Когда она проходила через нижний холл, Сэм Пиплз испуганно воскликнул:
— Вам не следует выходить одной на улицу в такое время, мэм!
На что она ответила:
— Я приехала сюда одна из Сент-Луиса, мистер Пиплз. И вполне могу за себя постоять. А кроме того, где-то здесь в городе моя родная сестра, которую я не видела целых пять лет. Я собираюсь разыскать ее сегодня же и, если надо, разбудить…
Назойливый шум по-прежнему доносился со стороны салуна «Эврика». Тротуары, если их можно было так назвать, то и дело прерывались — их наличие зависело от желания и возможностей владельца того или иного дома и участка земли возле него. Шагая по середине Главной улицы, она мысленно составляла уже передовицу для газеты, посвященную тротуарам города, их ширине и высоте и обязательности их сооружения для каждого домовладельца… И еще — уличные фонари. Городу необходимы фонари и фонарщик, который будет их зажигать и тушить в сумерках и на рассвете… Да, суть ее работы начинает проясняться!
Несмотря на доносившиеся звуки людских голосов, город, освещенный лишь бликами света, падавшими из окон салуна на спящих возле веранды лошадей, производил жутковатое впечатление. Сара подняла голову кверху Узкая полоса звезд светила оттуда, а по сторонам была тьма — словно черные занавески на окнах вдовьего жилища, — тьма, отделяющая Дедвуд от остального мира.

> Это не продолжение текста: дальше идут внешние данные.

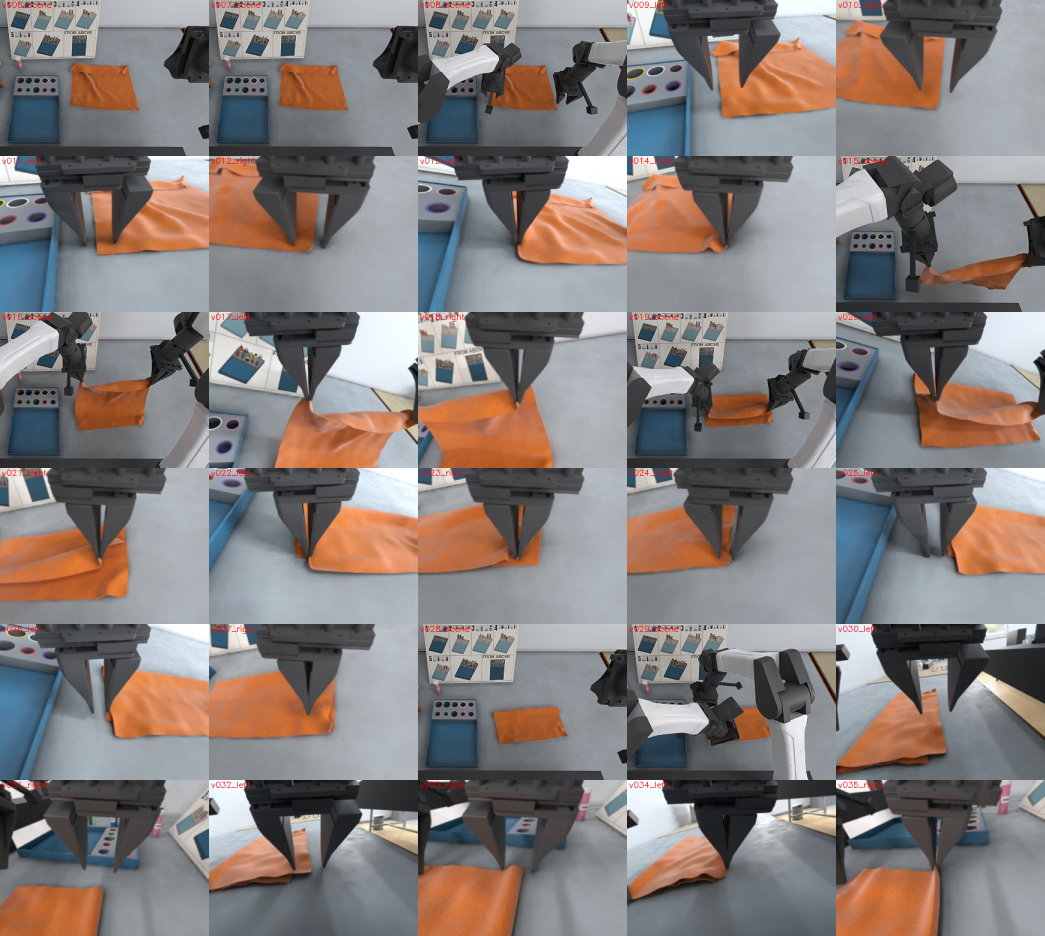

Но в этой тьме Сара могла различить еще более темные пятна сосновых рощ на окружавших город склонах, и более светлые — там, где на склонах не росло ничего. Стволы сосен высились и по краям улицы, ветер свистел в их ветвях, холодный ветер позднего сентября, он вздувал юбки Сары, он нес запахи пищи, запахи дыма и конского навоза.
Сара зажала нос и ускорила шаги, а в голове у нее уже созрела тема для новой передовой статьи в газете.
Она миновала посудную лавку, овощной магазин, парикмахерскую, табачную лавку, магазин скобяных изделий, бесчисленное количество питейных заведений, после чего её удивленным глазам предстало большое освещенное снаружи здание театра (да, театра!) и афиша на нем, извещающая, что здесь дают пьесу «Мухи в сорняках» Джона Брохама. С улыбкой Сара задержалась у афиши и перечитала ее. «Так… Прекрасно… Очаги культуры…» К ее изумлению, в следующем квартале высился еще один театр — «Белла Юнион»!.. Впервые с момента прибытия в город она почувствовала нечто вроде воодушевления… Да, но где же церковь? Школа? В городе такого размера должно быть немало детей. Надо будет срочно выяснить, сколько именно…
В самом конце Главной улицы, там, где та круто поворачивала вправо, вереница деревянных домов обрывалась, и дальше в темноту уходили три улочки, по которым были разбросаны палатки, словно раскатившиеся бусины ожерелья, некоторые из них, — освещенные фонарями. Здесь, на развилке, как ни странно, было много пешеходов. Только мужчины. Они все останавливались, глазели на Сару, когда та проходила мимо, и шумно переговаривались. Особенно людно было вблизи нескольких домов по левую сторону, где то и дело открывались двери, слышались звуки пианино, женский смех.